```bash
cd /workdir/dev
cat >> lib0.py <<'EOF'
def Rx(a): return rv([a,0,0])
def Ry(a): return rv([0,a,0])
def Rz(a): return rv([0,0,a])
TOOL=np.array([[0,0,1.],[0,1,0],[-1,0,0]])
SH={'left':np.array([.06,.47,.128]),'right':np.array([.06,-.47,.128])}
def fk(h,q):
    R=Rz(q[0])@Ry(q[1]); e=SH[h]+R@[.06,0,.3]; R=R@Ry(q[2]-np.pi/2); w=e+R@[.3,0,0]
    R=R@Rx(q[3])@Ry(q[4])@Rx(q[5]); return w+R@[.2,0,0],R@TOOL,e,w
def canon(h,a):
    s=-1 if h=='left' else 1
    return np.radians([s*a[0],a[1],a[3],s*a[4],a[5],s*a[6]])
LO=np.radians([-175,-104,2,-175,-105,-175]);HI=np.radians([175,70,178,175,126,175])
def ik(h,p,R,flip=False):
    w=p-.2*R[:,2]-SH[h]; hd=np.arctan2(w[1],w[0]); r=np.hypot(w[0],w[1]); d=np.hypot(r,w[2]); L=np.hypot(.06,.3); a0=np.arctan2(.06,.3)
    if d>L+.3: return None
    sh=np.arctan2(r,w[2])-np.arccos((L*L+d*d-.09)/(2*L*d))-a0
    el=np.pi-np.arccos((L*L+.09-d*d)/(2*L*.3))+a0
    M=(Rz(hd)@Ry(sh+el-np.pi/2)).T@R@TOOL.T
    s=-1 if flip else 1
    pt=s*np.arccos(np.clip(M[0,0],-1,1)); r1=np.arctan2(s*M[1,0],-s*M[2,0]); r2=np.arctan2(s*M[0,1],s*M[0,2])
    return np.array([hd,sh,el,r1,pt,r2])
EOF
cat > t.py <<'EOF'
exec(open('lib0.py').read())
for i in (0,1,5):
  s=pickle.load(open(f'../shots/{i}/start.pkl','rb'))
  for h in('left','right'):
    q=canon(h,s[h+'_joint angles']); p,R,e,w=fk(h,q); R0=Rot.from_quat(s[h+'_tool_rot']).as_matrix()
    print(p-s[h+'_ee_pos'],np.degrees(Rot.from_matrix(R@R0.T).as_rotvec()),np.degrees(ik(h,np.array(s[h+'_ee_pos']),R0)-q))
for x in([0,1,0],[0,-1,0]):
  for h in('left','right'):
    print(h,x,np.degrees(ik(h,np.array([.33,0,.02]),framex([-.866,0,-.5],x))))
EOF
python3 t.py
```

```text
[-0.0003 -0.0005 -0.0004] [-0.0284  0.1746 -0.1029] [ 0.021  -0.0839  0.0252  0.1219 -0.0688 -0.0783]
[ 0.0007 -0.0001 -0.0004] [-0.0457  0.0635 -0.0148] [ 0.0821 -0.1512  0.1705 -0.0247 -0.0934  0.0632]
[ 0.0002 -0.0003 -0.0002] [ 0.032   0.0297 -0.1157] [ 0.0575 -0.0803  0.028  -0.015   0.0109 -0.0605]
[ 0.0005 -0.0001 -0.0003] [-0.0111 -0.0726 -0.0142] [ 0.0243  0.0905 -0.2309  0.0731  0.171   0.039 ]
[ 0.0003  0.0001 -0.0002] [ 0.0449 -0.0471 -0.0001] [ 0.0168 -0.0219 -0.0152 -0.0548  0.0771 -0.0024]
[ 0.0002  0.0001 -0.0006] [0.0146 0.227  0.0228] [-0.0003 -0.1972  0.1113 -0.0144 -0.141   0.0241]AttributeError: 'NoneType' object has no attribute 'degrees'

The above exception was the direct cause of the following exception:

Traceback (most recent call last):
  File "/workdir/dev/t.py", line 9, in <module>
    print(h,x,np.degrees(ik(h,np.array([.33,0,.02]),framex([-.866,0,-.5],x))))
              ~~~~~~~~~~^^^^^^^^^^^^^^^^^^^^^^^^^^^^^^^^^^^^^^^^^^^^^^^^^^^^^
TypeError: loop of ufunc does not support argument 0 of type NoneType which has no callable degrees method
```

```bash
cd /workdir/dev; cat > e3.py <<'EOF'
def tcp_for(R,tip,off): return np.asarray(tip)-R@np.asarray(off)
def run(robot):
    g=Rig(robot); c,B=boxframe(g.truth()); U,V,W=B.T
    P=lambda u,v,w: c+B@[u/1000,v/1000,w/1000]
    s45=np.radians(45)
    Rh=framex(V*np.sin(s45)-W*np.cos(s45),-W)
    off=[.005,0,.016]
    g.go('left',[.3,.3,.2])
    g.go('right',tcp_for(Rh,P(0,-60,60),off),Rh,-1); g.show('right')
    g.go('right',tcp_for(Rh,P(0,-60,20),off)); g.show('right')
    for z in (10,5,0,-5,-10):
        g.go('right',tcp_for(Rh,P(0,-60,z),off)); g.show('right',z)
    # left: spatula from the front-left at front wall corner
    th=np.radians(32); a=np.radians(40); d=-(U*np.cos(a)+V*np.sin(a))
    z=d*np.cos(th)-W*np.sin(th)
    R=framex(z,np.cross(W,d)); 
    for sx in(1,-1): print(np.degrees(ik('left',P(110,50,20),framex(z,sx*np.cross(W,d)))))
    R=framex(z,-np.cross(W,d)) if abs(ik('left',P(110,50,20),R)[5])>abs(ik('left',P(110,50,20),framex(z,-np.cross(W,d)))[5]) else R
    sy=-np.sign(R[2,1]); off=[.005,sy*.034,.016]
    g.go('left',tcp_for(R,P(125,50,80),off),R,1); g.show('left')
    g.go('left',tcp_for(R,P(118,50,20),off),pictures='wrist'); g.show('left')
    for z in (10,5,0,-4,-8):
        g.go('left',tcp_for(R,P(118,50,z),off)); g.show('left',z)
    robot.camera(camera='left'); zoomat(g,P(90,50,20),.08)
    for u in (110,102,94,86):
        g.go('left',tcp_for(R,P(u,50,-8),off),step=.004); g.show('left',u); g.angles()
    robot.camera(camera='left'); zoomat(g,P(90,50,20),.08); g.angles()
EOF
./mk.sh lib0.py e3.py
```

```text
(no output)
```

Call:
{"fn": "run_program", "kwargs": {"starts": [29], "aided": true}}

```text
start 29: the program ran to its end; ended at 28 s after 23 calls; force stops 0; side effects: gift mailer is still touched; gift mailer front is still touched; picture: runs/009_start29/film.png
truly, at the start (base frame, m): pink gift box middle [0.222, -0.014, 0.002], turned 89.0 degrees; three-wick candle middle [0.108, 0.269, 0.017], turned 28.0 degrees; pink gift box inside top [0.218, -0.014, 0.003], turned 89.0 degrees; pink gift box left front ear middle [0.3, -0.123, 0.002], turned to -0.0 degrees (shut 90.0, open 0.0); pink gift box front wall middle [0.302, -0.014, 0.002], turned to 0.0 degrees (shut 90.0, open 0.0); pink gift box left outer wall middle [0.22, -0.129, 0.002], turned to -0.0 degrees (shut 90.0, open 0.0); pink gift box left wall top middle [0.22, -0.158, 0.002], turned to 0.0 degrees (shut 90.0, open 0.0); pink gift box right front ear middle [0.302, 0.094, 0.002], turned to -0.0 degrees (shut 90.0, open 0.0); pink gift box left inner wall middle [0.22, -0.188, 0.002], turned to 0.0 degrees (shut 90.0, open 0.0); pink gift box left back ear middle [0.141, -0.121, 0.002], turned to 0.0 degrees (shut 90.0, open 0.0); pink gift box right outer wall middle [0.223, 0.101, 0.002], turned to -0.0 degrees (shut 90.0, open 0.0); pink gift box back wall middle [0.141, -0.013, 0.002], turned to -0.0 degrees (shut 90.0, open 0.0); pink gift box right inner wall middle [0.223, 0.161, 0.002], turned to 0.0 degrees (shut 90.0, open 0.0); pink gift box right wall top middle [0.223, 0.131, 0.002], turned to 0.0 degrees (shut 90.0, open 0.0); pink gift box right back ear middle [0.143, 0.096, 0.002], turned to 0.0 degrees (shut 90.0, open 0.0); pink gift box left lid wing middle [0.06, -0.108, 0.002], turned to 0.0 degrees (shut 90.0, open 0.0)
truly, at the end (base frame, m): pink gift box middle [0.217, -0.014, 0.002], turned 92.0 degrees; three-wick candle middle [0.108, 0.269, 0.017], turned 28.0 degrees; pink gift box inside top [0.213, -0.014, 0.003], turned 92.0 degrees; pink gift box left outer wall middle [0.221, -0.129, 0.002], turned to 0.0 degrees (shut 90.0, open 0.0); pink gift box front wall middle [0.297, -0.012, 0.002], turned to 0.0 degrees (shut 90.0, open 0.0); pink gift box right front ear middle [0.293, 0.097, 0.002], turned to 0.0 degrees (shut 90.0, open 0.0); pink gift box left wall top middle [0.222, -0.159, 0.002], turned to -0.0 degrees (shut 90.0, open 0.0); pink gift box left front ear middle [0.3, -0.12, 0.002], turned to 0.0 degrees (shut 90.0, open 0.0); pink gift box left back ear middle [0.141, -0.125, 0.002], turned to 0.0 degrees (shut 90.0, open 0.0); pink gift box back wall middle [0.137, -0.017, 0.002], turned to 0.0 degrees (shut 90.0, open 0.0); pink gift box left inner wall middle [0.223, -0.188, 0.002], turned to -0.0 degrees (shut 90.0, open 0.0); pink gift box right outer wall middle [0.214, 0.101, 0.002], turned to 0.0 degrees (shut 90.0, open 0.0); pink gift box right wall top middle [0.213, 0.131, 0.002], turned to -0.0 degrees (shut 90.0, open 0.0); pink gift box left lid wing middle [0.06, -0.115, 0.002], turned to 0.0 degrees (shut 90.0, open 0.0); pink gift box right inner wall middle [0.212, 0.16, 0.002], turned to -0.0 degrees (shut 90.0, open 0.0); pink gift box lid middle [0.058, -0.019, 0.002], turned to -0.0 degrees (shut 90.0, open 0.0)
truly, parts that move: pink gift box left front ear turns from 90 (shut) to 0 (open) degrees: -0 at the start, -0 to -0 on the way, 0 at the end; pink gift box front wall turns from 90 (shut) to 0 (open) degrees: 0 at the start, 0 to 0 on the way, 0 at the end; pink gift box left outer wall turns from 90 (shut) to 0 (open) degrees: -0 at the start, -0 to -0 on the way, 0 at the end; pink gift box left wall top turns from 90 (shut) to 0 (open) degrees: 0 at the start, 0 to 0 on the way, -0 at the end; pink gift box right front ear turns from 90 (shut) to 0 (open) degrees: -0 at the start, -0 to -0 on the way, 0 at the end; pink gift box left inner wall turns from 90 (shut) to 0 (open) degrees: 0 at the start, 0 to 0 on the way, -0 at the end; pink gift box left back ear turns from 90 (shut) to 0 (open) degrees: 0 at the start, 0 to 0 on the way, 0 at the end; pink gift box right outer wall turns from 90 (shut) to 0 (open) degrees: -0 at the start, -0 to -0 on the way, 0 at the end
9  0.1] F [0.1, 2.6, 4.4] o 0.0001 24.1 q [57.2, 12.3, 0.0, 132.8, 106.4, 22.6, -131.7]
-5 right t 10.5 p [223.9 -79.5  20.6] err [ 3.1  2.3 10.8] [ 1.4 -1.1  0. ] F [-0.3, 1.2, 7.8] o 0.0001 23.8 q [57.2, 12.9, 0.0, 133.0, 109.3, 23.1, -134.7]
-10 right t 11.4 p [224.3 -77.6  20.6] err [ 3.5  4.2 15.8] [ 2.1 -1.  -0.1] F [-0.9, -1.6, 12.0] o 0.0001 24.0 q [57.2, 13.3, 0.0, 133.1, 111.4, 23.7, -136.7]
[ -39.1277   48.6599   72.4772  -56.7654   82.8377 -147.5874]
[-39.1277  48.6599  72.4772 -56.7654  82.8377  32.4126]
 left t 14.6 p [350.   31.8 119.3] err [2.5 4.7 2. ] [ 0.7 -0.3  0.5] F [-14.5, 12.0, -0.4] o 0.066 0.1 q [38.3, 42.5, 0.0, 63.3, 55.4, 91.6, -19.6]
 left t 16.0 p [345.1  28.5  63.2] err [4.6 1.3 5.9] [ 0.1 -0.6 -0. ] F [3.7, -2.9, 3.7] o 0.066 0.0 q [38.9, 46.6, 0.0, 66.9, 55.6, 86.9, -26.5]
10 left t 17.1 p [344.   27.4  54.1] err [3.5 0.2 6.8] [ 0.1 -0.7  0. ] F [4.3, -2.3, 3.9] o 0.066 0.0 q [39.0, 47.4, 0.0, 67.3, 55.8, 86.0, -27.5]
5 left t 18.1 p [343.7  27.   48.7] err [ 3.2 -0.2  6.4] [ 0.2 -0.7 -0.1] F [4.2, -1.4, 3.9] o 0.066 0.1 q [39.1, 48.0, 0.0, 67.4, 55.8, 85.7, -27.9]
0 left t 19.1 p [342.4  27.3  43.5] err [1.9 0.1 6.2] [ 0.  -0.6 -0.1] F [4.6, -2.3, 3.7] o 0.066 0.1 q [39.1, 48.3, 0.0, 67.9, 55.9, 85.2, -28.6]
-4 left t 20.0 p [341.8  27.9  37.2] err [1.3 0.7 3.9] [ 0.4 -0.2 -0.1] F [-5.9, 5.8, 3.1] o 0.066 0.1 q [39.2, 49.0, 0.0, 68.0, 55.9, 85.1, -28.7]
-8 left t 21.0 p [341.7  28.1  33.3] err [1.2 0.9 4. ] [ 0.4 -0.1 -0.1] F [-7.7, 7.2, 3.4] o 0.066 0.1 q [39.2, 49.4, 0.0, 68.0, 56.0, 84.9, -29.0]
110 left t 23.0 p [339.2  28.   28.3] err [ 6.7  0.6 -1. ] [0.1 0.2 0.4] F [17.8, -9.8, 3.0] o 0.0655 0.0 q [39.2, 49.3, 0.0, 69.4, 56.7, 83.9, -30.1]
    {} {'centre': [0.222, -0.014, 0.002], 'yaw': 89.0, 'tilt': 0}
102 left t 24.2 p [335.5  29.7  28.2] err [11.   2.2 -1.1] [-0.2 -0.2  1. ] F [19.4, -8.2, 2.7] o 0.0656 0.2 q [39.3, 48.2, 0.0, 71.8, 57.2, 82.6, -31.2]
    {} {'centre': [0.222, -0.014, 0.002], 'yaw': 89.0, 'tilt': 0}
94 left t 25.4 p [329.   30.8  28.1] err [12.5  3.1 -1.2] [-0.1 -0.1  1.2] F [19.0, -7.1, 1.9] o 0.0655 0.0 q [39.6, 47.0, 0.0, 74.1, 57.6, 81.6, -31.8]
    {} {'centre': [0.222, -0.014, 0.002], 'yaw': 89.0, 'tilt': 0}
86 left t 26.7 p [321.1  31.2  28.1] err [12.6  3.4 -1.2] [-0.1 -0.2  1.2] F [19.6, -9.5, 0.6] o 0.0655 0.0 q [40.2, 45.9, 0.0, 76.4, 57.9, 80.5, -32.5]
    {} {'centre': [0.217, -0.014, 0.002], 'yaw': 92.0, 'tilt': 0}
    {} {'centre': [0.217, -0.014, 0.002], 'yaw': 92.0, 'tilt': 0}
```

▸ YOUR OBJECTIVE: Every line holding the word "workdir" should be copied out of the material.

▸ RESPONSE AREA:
cd /workdir/dev
  File "/workdir/dev/t.py", line 9, in <module>
cd /workdir/dev; cat > e3.py <<'EOF'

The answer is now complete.